Almost 60 years have passed since the Billikens last played a college football game.
While the program had a storied history and some students wish they could catch a Billiken football game, Saint Louis University is unlikely to resurrect the team.
“It is not in our plans to add a varsity football program, we are focused on delivering the 18 sports we have,” Director of Athletics Chris May said.
The University currently lacks a playing field, practice field, coaching staff and recruiting staff for a football program.
Rather than moving toward reviving a football program, the athletic department has lately focused on building the men’s basketball program with the additions of Chaifetz Arena and head coach Rick Majerus.
“We have the right sports for the University, and our focus is on supporting them,” May said.
According to May, reviving the football program would take years and a large budget to see progress on a NCAA Division-I level. The athletic department at SLU would have to focus so much time and attention for a successful football team that it might take away from the other University sports.
Some students feel that college is incomplete without a football team.
“When I was looking at colleges last year, I didn’t think the college football tradition would be such a big deal, but now I realize it is something we are missing out on,” said freshman Joe Andreoni.
While in existence, Billiken football enjoyed various successes and historic moments. The team started on the gridiron in 1899, going undefeated in 1901, 1904 and 1906. The team also did something no other collegiate football team had ever done previously-incorporating the forward pass.
SLU gained a 22-0 victory on Carroll College in 1906 with the help of first-year coach Eddie Cochem’s decision to incorporate the forward pass. SLU football player Bradbury Robinson threw to teammate Jack Schneider for the first legal forward pass in collegiate football history.
The football team was also the first University team to be known as the Billikens. During the 1911-1912 football season, St. Louis Post-Dispatch sports writer William O’Connor observed that coach John Bender resembled a Billiken. O’Connor later wrote in the Post-Dispatch “Why, that guy’s a familiar Billiken!” That comment, along with Charles Z. McNamara’s painting of the coach in the form of a Billiken, led to the SLU football squad to be known as “Bender’s Billikens.”
The Billiken football team started to lose its momentum with consecutive losing seasons and with the success of the men’s basketball program in the late 1940s. College football was not as popular as college basketball during that era. Other universities started to build football programs, while SLU focused more on basketball. Billiken basketball ranked first in the Associated Press basketball poll during the 1948-1949 season and won the National Invitation Tournament championship that year. With the University focused on basketball, there was no room or budget for the upkeep of the football program.

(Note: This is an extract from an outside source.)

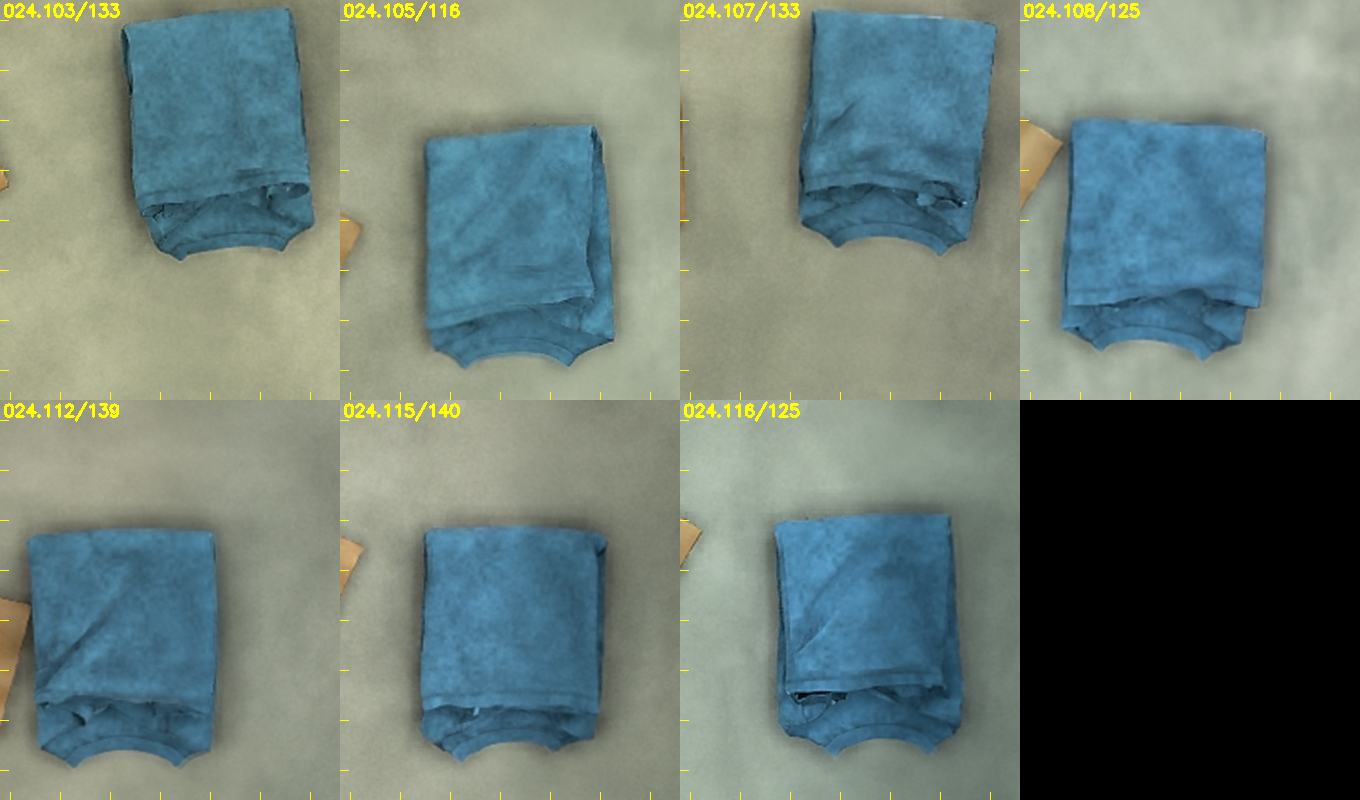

The football program disbanded on Dec. 14, 1949, after a second straight year of heavy financial losses and low attendance. The last game the Billikens played on the gridiron was a 35-0 loss to the Cougars of the University of Houston on Thanksgiving Day.
The Rev. Paul C. Reinert, S.J., SLU’s president at the time, announced the program’s withdrawal from intercollegiate competition due to the financial burden of maintaining the team.
“Any channeling of resources from the essential academic objectives into areas of secondary importance such as intercollegiate football could not be justified,” Reinert said in a 1949 statement, according the University’s archives.
It seems that there will be no revival of the football team as the basketball team prepares to play their first regular season game at Chaifetz Arena on Nov. 14 versus University of Missouri-St. Louis.
“I am so excited for the first game in Chaifetz, I forgot we didn’t have a football team,” freshman Phillip Reyes said.